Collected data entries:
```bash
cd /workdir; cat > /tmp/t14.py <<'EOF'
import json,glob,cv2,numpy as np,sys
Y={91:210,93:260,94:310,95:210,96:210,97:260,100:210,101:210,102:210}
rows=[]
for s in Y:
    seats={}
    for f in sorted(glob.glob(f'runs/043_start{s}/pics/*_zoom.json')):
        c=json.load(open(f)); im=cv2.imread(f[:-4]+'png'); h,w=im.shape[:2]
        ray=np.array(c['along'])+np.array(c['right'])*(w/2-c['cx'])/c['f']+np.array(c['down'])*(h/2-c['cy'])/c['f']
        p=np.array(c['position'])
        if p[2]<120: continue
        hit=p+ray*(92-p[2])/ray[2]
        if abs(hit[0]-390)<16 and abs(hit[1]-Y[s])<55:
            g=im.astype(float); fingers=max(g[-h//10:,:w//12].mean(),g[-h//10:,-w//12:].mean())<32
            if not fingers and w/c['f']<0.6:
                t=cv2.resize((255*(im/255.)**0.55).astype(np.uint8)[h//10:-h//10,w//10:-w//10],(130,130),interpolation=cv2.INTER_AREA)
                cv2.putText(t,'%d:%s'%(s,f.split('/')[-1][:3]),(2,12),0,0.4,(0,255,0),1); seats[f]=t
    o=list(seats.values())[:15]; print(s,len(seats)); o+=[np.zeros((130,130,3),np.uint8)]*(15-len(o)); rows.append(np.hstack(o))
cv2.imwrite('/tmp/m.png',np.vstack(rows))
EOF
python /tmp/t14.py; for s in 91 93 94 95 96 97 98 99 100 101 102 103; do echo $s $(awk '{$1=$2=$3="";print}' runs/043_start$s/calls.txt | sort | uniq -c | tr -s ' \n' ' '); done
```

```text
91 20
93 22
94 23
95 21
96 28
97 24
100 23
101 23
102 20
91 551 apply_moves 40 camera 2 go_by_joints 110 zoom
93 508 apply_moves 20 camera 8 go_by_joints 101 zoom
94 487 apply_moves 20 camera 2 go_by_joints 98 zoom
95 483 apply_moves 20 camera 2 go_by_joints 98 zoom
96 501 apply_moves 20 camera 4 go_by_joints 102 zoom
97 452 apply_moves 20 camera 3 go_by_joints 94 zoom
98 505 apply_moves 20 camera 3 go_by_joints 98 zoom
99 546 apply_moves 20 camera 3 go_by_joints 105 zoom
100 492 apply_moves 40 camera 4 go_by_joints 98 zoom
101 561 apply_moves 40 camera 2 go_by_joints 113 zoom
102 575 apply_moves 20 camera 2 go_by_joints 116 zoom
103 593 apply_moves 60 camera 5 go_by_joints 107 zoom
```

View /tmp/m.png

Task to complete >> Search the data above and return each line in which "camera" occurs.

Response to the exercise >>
91 551 apply_moves 40 camera 2 go_by_joints 110 zoom
93 508 apply_moves 20 camera 8 go_by_joints 101 zoom
94 487 apply_moves 20 camera 2 go_by_joints 98 zoom
95 483 apply_moves 20 camera 2 go_by_joints 98 zoom
96 501 apply_moves 20 camera 4 go_by_joints 102 zoom
97 452 apply_moves 20 camera 3 go_by_joints 94 zoom
98 505 apply_moves 20 camera 3 go_by_joints 98 zoom
99 546 apply_moves 20 camera 3 go_by_joints 105 zoom
100 492 apply_moves 40 camera 4 go_by_joints 98 zoom
101 561 apply_moves 40 camera 2 go_by_joints 113 zoom
102 575 apply_moves 20 camera 2 go_by_joints 116 zoom
103 593 apply_moves 60 camera 5 go_by_joints 107 zoom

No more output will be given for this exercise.